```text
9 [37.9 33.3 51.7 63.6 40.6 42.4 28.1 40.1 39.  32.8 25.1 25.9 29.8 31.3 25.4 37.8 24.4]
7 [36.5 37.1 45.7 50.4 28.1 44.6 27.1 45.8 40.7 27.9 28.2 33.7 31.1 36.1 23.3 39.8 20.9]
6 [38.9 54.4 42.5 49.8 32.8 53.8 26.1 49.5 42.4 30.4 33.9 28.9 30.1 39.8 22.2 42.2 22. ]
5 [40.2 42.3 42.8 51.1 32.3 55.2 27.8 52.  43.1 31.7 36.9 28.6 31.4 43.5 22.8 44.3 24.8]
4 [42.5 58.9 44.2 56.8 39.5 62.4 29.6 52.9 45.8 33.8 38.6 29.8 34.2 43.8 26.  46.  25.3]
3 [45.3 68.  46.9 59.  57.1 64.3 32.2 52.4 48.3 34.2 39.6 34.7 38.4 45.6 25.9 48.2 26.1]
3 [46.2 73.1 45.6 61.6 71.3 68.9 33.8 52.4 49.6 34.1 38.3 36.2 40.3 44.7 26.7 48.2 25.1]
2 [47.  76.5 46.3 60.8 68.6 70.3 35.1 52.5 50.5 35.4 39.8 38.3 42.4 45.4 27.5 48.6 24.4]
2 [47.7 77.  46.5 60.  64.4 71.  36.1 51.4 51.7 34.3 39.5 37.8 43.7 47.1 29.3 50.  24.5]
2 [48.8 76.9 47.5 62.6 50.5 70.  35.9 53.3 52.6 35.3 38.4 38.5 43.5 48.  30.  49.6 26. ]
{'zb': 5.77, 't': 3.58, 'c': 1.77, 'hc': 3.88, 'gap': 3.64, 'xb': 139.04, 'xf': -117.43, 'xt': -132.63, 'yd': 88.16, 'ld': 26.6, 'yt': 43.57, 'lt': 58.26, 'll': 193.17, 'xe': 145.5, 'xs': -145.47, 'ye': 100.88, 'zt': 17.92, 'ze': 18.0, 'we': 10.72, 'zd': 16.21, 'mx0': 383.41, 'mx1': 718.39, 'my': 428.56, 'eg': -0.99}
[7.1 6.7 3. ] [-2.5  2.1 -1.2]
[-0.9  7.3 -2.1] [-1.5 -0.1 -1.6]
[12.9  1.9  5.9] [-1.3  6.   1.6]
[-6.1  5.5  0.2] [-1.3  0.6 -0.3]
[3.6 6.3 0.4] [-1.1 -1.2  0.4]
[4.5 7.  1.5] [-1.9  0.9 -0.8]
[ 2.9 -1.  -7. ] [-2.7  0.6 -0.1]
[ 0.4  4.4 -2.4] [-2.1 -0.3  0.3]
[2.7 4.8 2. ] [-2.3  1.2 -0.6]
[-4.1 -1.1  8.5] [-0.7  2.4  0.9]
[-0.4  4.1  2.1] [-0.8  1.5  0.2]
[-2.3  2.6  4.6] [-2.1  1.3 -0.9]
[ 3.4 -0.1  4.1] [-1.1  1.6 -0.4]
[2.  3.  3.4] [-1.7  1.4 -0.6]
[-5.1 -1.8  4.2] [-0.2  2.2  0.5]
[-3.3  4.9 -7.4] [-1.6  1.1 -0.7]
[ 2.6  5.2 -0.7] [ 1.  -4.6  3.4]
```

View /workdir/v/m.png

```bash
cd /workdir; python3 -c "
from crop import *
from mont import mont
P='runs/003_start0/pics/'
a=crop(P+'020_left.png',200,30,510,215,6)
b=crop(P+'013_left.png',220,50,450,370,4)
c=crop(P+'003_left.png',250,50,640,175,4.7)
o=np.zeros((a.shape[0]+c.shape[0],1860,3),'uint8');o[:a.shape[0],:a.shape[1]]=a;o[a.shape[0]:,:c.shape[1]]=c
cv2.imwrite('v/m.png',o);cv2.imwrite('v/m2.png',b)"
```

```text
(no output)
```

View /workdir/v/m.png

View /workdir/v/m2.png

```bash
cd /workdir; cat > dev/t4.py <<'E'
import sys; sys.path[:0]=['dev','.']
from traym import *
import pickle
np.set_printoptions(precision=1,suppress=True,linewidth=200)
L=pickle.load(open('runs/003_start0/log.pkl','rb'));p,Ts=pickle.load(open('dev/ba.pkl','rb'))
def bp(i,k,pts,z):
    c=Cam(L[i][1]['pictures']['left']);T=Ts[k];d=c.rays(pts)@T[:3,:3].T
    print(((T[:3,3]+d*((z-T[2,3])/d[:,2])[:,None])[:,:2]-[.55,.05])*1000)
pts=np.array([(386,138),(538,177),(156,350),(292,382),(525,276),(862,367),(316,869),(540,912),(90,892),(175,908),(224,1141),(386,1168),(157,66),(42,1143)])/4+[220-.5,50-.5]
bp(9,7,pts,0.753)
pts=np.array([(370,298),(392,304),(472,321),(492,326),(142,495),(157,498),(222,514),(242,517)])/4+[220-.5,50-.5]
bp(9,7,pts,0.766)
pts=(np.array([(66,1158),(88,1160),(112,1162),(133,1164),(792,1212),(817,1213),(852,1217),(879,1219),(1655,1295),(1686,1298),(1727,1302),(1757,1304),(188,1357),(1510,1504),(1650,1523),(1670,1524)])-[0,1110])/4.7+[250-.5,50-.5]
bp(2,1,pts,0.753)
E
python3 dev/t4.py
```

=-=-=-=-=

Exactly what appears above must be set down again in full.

```text
9 [37.9 33.3 51.7 63.6 40.6 42.4 28.1 40.1 39.  32.8 25.1 25.9 29.8 31.3 25.4 37.8 24.4]
7 [36.5 37.1 45.7 50.4 28.1 44.6 27.1 45.8 40.7 27.9 28.2 33.7 31.1 36.1 23.3 39.8 20.9]
6 [38.9 54.4 42.5 49.8 32.8 53.8 26.1 49.5 42.4 30.4 33.9 28.9 30.1 39.8 22.2 42.2 22. ]
5 [40.2 42.3 42.8 51.1 32.3 55.2 27.8 52.  43.1 31.7 36.9 28.6 31.4 43.5 22.8 44.3 24.8]
4 [42.5 58.9 44.2 56.8 39.5 62.4 29.6 52.9 45.8 33.8 38.6 29.8 34.2 43.8 26.  46.  25.3]
3 [45.3 68.  46.9 59.  57.1 64.3 32.2 52.4 48.3 34.2 39.6 34.7 38.4 45.6 25.9 48.2 26.1]
3 [46.2 73.1 45.6 61.6 71.3 68.9 33.8 52.4 49.6 34.1 38.3 36.2 40.3 44.7 26.7 48.2 25.1]
2 [47.  76.5 46.3 60.8 68.6 70.3 35.1 52.5 50.5 35.4 39.8 38.3 42.4 45.4 27.5 48.6 24.4]
2 [47.7 77.  46.5 60.  64.4 71.  36.1 51.4 51.7 34.3 39.5 37.8 43.7 47.1 29.3 50.  24.5]
2 [48.8 76.9 47.5 62.6 50.5 70.  35.9 53.3 52.6 35.3 38.4 38.5 43.5 48.  30.  49.6 26. ]
{'zb': 5.77, 't': 3.58, 'c': 1.77, 'hc': 3.88, 'gap': 3.64, 'xb': 139.04, 'xf': -117.43, 'xt': -132.63, 'yd': 88.16, 'ld': 26.6, 'yt': 43.57, 'lt': 58.26, 'll': 193.17, 'xe': 145.5, 'xs': -145.47, 'ye': 100.88, 'zt': 17.92, 'ze': 18.0, 'we': 10.72, 'zd': 16.21, 'mx0': 383.41, 'mx1': 718.39, 'my': 428.56, 'eg': -0.99}
[7.1 6.7 3. ] [-2.5  2.1 -1.2]
[-0.9  7.3 -2.1] [-1.5 -0.1 -1.6]
[12.9  1.9  5.9] [-1.3  6.   1.6]
[-6.1  5.5  0.2] [-1.3  0.6 -0.3]
[3.6 6.3 0.4] [-1.1 -1.2  0.4]
[4.5 7.  1.5] [-1.9  0.9 -0.8]
[ 2.9 -1.  -7. ] [-2.7  0.6 -0.1]
[ 0.4  4.4 -2.4] [-2.1 -0.3  0.3]
[2.7 4.8 2. ] [-2.3  1.2 -0.6]
[-4.1 -1.1  8.5] [-0.7  2.4  0.9]
[-0.4  4.1  2.1] [-0.8  1.5  0.2]
[-2.3  2.6  4.6] [-2.1  1.3 -0.9]
[ 3.4 -0.1  4.1] [-1.1  1.6 -0.4]
[2.  3.  3.4] [-1.7  1.4 -0.6]
[-5.1 -1.8  4.2] [-0.2  2.2  0.5]
[-3.3  4.9 -7.4] [-1.6  1.1 -0.7]
[ 2.6  5.2 -0.7] [ 1.  -4.6  3.4]
```

View /workdir/v/m.png

```bash
cd /workdir; python3 -c "
from crop import *
from mont import mont
P='runs/003_start0/pics/'
a=crop(P+'020_left.png',200,30,510,215,6)
b=crop(P+'013_left.png',220,50,450,370,4)
c=crop(P+'003_left.png',250,50,640,175,4.7)
o=np.zeros((a.shape[0]+c.shape[0],1860,3),'uint8');o[:a.shape[0],:a.shape[1]]=a;o[a.shape[0]:,:c.shape[1]]=c
cv2.imwrite('v/m.png',o);cv2.imwrite('v/m2.png',b)"
```

```text
(no output)
```

View /workdir/v/m.png

View /workdir/v/m2.png

```bash
cd /workdir; cat > dev/t4.py <<'E'
import sys; sys.path[:0]=['dev','.']
from traym import *
import pickle
np.set_printoptions(precision=1,suppress=True,linewidth=200)
L=pickle.load(open('runs/003_start0/log.pkl','rb'));p,Ts=pickle.load(open('dev/ba.pkl','rb'))
def bp(i,k,pts,z):
    c=Cam(L[i][1]['pictures']['left']);T=Ts[k];d=c.rays(pts)@T[:3,:3].T
    print(((T[:3,3]+d*((z-T[2,3])/d[:,2])[:,None])[:,:2]-[.55,.05])*1000)
pts=np.array([(386,138),(538,177),(156,350),(292,382),(525,276),(862,367),(316,869),(540,912),(90,892),(175,908),(224,1141),(386,1168),(157,66),(42,1143)])/4+[220-.5,50-.5]
bp(9,7,pts,0.753)
pts=np.array([(370,298),(392,304),(472,321),(492,326),(142,495),(157,498),(222,514),(242,517)])/4+[220-.5,50-.5]
bp(9,7,pts,0.766)
pts=(np.array([(66,1158),(88,1160),(112,1162),(133,1164),(792,1212),(817,1213),(852,1217),(879,1219),(1655,1295),(1686,1298),(1727,1302),(1757,1304),(188,1357),(1510,1504),(1650,1523),(1670,1524)])-[0,1110])/4.7+[250-.5,50-.5]
bp(2,1,pts,0.753)
E
python3 dev/t4.py
```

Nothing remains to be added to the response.